I think part of this problem comes from people being in way too much debt! if we could just be satisfied with the car, house or whatever other thing we have for the moment and learn to buy when we really need to (if you're car keeps breaking down, it might be time to get a new one. but if you get an upgrade every other year, is that really necessary?) our economy might not be in this situation. And why do we need huge houses for a family of 4? Can you not live with a 4 bedroom house instead of a 8 bedroom house? I wonder how many people have gone into debt when they could have avoided it? i'm not saying that it's just the people's fault. it's the government's fault to and the banks' for giving out too many loans and such.
i'm not too sure that the rescue plan will help. it seems to me like the government is just trying to get us out of trouble right now but to resume exactly the same thing as before and we'll find ourselves right where we started but maybe with even greater debts!

DionePompa4 said...

For one thing it's about time that the President filled us in on what exactly is going on in our economy; second of all I don't have a whole lot of confidence in his plan but we'll see what happens and we'll see if our next president can help our economy.

ErikTough4th said...

many people and corporations are to blame for our financial crisis many people were encouraged to withdraw loans for way more money than they could make and now the banks and economy are paying the price

Ling Y Li said...

When I read this piece of Bush's speech, I couldn't thought about further the economy market happen. Like Bush was basically asking taxpayers to give a combined $700billion to save the financial assistance for large-scale plans to reach a consensus in priciple.
But this was really large money, most taxpayer had no extra money for the bank. And nobody know how was the congress will done. If this plan was working, how about every year United States send the money in the army in Iraq and Afghanistan that was coast also a large money.
At the same time, on the Wall Street, most was the business companies were layoff many workers.And the Washington Mutual Inc. was acquisition by JPMorgan Chase. Some banks were try find other company to acquisition. I didn't know this happen will continus how long.

ErikTough4th said...

Putting out 700 BILLION dollars of tax payer money on a bill that might work key word might dose not make me very confident in our economy.

JoshuaGaskill(4) said...

The idea that we should have to pay such a vast amount (700 billion dollars) on the presidents bill. i dont really feel the need to bail anyone out with my money.

shababsiddiqui4 said...

I'm going to agree with George W. Bush on his emergency plan.
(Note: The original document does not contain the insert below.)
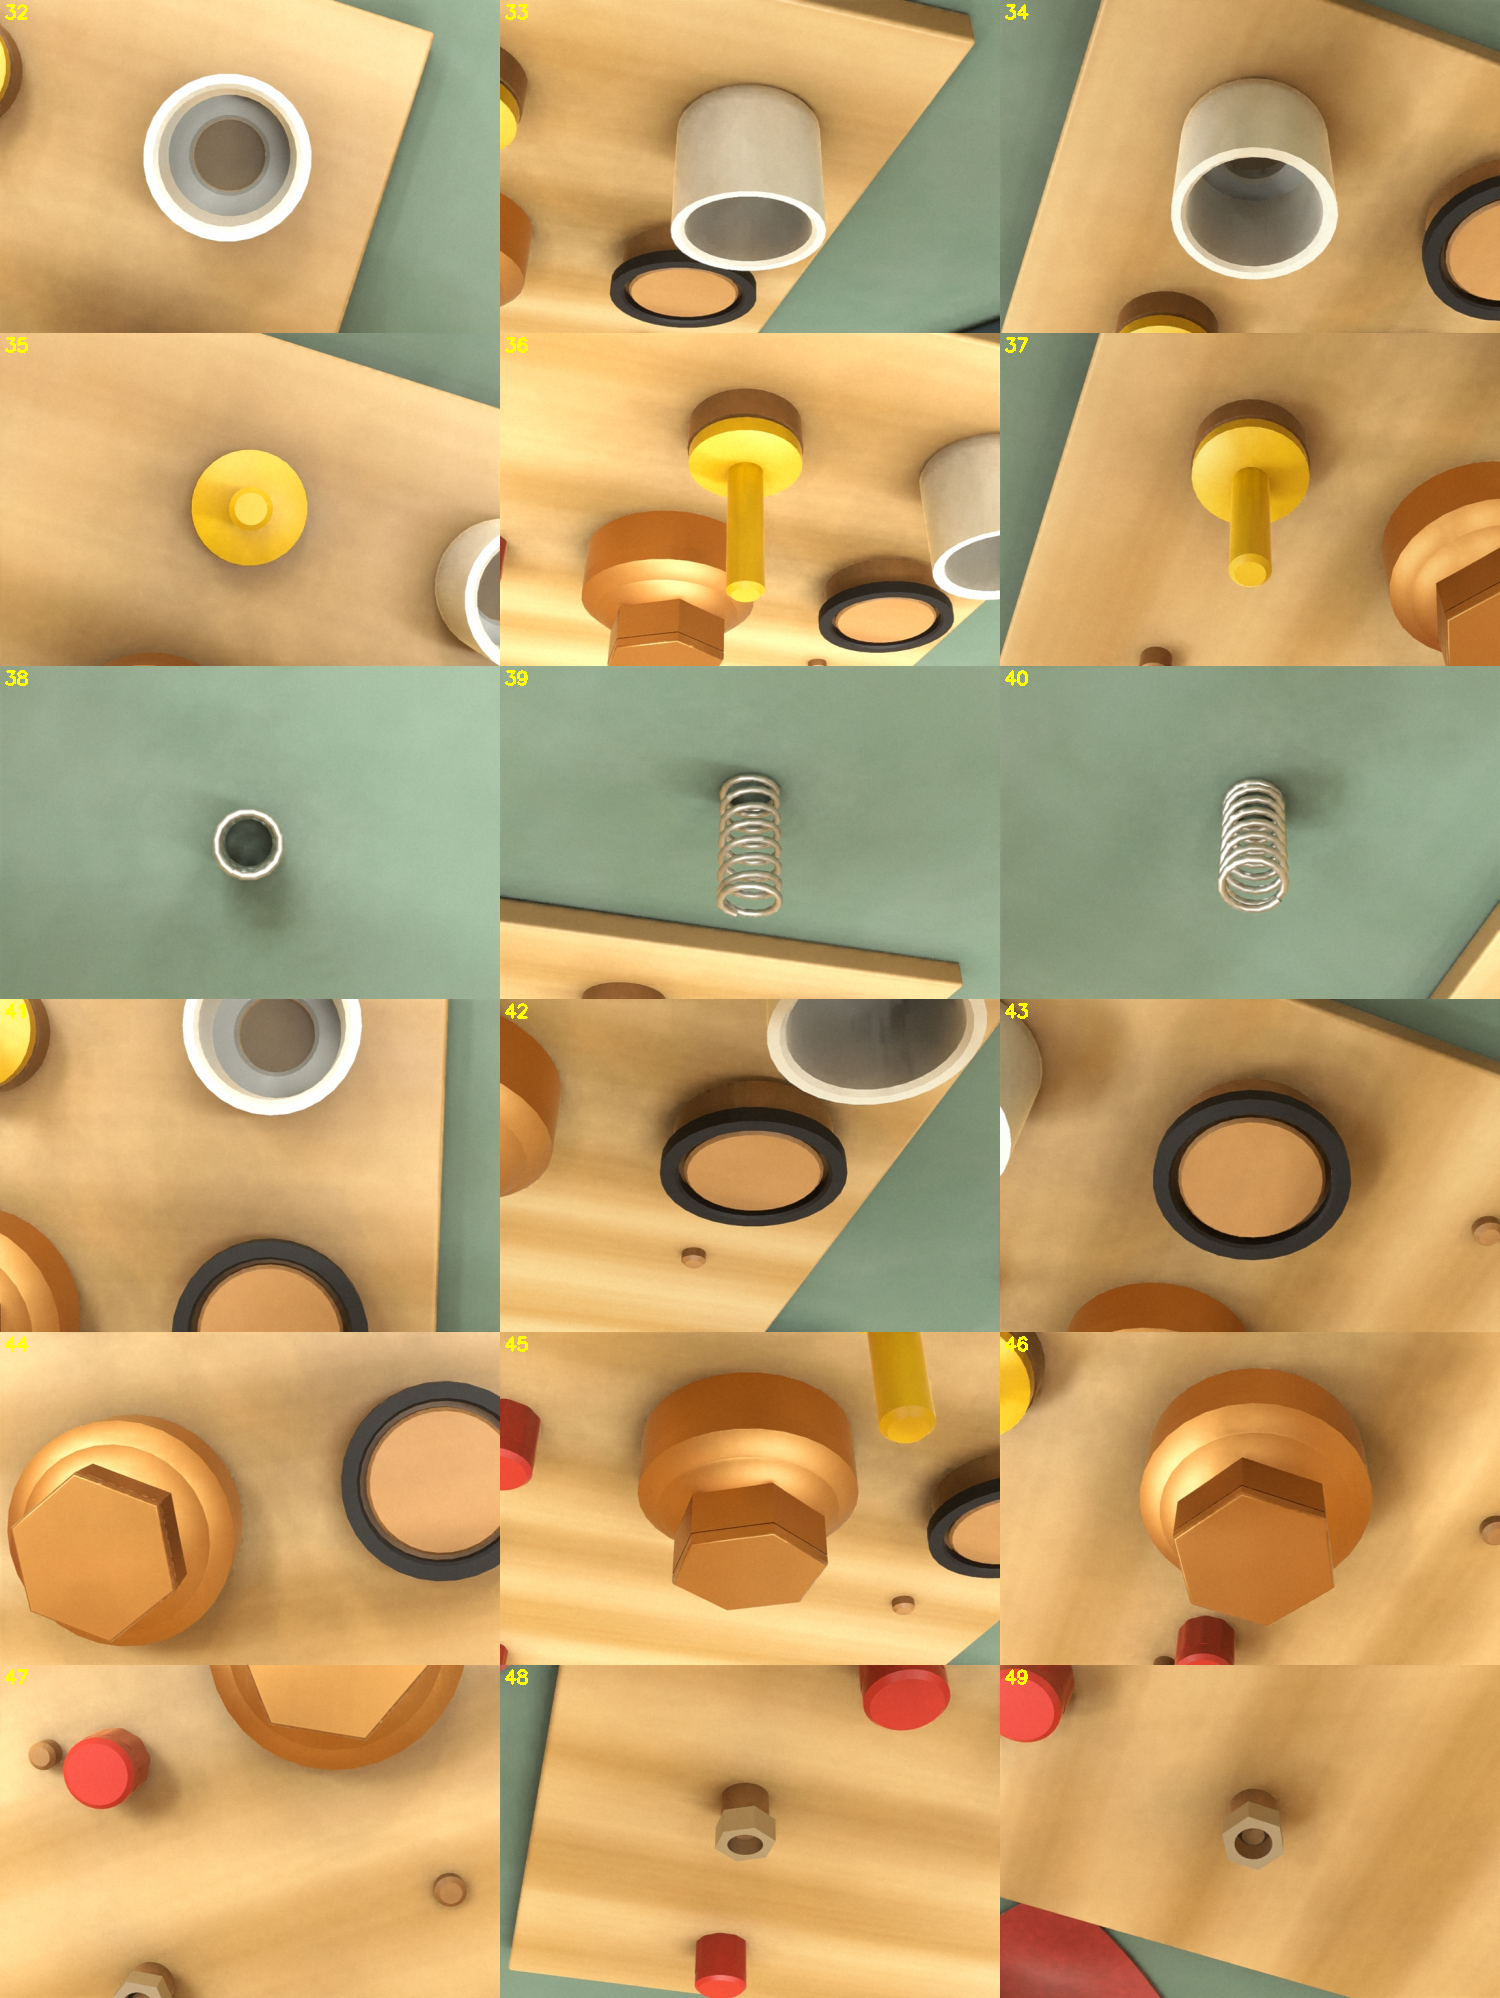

While government intervention and a dangerous federal deficit loom, the bailout plan does seem unattractive, especially for our generation, who will be expected to repay it. But at this current day and age, something needs to be done to stop the bleeding. While it was the poor decision making of banks which led to this crisis, it is the entire American population that is suffering for it, and it must be the entire American population that has to take the measures to get out of it. I pray that it works for the sake of everyone, and I'm quite confident that it will, but we need to work on a long-term, preventive solution. The first step would be to step-out of a credit-dependent, interest based economy.

dillonbates3 said...

All countries experience good and bad times in their ecomomy. I agree that the American economy will recover, and I also think that something needs to be done to prevent the U.S. from falling into a full blown recession. I do not like the idea that the tax-payers should have to pick up the bill on mistakes that business, government, and other individuals made. However, if the $700 Billion bail out is the best option for the U.S. at this time, it should be put into effect. In the future, governments around the world should be able to look at this economic crisis and avoid similar ones by considering the reprocussions of government action, loans, credit requirements, and money alotments in the stock market and other major markets.